The fractional-algorithmic nature of the FRAX stablecoin means its collateral ratio (the proportion of collateralized assets versus algorithmic mechanisms used to maintain its peg) can impact the FXS price. Changes in the collateral ratio can affect the amount of FXS required for FRAX minting and redemption, influencing FXS's supply and demand dynamics.
The broader adoption of the Frax ecosystem, including its lending platform Fraxlend and other DeFi products, can enhance the utility and demand for FXS. As more users engage with the ecosystem, whether through staking, governance, or utilizing Frax's DeFi services, the increased utility can positively affect the FXS coin price.
Like other cryptocurrencies, FXS is subject to the overall sentiment and trends within the crypto market. Bullish trends can lead to increased investment and higher prices, while bearish trends can result in declines in the FXS to USD price. News, developments, and investor sentiment toward the crypto sector at large play a significant role.
As a key player in the DeFi space, developments within the broader DeFi ecosystem can impact FXS. Innovations, regulatory news, or shifts in DeFi investment strategies can influence investor interest and activity in Frax Finance, affecting the FXS token price.
Decisions made by FXS holders on changes to the protocol, including adjustments to fees, collateral pools, or the collateral ratio, can have direct implications for the token's value. Positive changes that increase the efficacy or appeal of the Frax ecosystem can support the FXS coin price.
The position of Frax Finance within the stablecoin and DeFi markets relative to its competitors can also influence FXS. Innovations or developments from competing protocols could impact investor perception and allocation between FXS and other DeFi tokens.
Frax Finance has several established investors and backers, including Dragonfly Capital, ParaFi Capital, Mechanism Capital, Crypto.com Capital, Electric Capital, Synthetix, and more.

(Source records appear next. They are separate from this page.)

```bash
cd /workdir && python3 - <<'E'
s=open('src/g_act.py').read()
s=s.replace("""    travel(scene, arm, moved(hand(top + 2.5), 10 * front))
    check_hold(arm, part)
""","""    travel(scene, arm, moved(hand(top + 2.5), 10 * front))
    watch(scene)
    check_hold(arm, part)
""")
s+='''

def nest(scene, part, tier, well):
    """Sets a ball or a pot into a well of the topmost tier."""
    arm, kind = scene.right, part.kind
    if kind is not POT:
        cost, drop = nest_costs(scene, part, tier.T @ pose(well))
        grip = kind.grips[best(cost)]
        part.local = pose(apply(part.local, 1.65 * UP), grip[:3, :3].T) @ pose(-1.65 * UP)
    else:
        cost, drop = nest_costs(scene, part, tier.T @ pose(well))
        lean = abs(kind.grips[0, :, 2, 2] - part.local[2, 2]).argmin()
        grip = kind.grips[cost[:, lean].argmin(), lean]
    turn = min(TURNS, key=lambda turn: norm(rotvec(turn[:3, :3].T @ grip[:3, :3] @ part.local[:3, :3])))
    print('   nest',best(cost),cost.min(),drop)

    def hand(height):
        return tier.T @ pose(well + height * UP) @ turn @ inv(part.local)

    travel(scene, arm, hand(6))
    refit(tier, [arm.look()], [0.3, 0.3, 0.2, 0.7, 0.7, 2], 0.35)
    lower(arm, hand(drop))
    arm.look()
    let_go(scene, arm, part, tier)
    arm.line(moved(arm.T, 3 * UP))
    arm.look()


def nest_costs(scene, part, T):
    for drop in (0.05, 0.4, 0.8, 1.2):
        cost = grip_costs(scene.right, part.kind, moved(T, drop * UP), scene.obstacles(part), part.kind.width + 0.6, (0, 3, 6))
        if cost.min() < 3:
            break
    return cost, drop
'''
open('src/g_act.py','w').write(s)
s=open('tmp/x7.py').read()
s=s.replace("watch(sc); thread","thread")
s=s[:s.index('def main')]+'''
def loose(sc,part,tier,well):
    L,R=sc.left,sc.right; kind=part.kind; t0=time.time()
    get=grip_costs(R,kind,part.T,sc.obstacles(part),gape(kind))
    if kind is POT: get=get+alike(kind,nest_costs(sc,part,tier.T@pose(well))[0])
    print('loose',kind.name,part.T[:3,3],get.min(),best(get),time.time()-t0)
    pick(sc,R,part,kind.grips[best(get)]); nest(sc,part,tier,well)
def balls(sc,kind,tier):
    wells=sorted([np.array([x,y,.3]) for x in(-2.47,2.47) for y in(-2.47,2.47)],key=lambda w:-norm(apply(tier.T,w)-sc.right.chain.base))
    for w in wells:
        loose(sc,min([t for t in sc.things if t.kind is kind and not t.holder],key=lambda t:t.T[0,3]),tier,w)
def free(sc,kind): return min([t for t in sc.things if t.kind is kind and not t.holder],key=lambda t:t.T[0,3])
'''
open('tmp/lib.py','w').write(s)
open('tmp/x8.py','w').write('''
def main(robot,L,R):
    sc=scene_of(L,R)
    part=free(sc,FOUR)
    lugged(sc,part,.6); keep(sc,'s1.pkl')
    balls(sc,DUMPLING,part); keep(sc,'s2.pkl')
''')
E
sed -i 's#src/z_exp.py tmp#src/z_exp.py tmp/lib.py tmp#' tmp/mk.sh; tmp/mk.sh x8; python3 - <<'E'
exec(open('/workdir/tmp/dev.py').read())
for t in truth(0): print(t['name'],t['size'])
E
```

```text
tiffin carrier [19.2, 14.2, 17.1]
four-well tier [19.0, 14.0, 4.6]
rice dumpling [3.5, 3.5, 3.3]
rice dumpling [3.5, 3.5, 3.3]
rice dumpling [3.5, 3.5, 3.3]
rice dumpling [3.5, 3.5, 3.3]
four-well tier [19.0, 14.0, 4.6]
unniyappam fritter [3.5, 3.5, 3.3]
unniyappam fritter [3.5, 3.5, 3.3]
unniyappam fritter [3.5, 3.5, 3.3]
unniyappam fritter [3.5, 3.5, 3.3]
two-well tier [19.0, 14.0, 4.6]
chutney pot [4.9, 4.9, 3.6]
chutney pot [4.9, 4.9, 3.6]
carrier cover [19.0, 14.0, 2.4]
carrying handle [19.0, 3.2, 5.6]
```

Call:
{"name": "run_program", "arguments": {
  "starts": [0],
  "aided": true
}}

Earning yield with Frax Finance involves several strategies, such as supplying liquidity to Curve’s FRAX-3CRV pool. This process allows you to earn through a combination of Curve, Stake DAO, and Frax staking, potentially yielding a 40% APR.
The system utilizes "Algorithmic Market Operations Controllers (AMOs)" to manage monetary policy more flexibly, moving beyond traditional collateralized mints.
To stake FXS on Frax Finance, you can typically follow these bullet points:
1. Visit the Frax Finance Platform: Navigate to the official Frax Finance website.
2. Connect Your Wallet: Use a compatible wallet such as MetaMask.
3. Find the Staking Section: Look for a staking or farming option on the menu.
4. Choose FXS for Staking: Select FXS if there are multiple options.
5. Decide on Amount and Period: Enter how much FXS you want to stake, and if applicable, choose a lock-up period for potentially higher rewards.
6. Confirm and Stake: Finalize your staking transaction through your wallet.